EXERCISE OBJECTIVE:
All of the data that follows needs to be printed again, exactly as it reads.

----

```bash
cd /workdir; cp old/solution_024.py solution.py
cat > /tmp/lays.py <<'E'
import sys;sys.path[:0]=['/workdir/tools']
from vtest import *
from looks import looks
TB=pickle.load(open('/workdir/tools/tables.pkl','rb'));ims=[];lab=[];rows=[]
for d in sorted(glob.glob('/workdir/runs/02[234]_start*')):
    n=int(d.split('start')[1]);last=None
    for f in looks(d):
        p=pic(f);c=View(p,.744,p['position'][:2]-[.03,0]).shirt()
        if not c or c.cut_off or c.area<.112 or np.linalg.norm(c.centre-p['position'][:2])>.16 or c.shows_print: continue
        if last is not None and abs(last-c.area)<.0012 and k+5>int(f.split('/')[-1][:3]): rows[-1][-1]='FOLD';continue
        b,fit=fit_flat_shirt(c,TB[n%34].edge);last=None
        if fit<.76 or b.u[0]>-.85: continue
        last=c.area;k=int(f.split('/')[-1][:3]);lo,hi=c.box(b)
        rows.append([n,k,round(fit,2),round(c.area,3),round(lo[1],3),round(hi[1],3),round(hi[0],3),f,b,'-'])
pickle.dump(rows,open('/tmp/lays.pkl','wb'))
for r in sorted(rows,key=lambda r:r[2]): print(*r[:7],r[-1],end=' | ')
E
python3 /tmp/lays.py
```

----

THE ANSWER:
```bash
cd /workdir; cp old/solution_024.py solution.py
cat > /tmp/lays.py <<'E'
import sys;sys.path[:0]=['/workdir/tools']
from vtest import *
from looks import looks
TB=pickle.load(open('/workdir/tools/tables.pkl','rb'));ims=[];lab=[];rows=[]
for d in sorted(glob.glob('/workdir/runs/02[234]_start*')):
    n=int(d.split('start')[1]);last=None
    for f in looks(d):
        p=pic(f);c=View(p,.744,p['position'][:2]-[.03,0]).shirt()
        if not c or c.cut_off or c.area<.112 or np.linalg.norm(c.centre-p['position'][:2])>.16 or c.shows_print: continue
        if last is not None and abs(last-c.area)<.0012 and k+5>int(f.split('/')[-1][:3]): rows[-1][-1]='FOLD';continue
        b,fit=fit_flat_shirt(c,TB[n%34].edge);last=None
        if fit<.76 or b.u[0]>-.85: continue
        last=c.area;k=int(f.split('/')[-1][:3]);lo,hi=c.box(b)
        rows.append([n,k,round(fit,2),round(c.area,3),round(lo[1],3),round(hi[1],3),round(hi[0],3),f,b,'-'])
pickle.dump(rows,open('/tmp/lays.pkl','wb'))
for r in sorted(rows,key=lambda r:r[2]): print(*r[:7],r[-1],end=' | ')
E
python3 /tmp/lays.py
```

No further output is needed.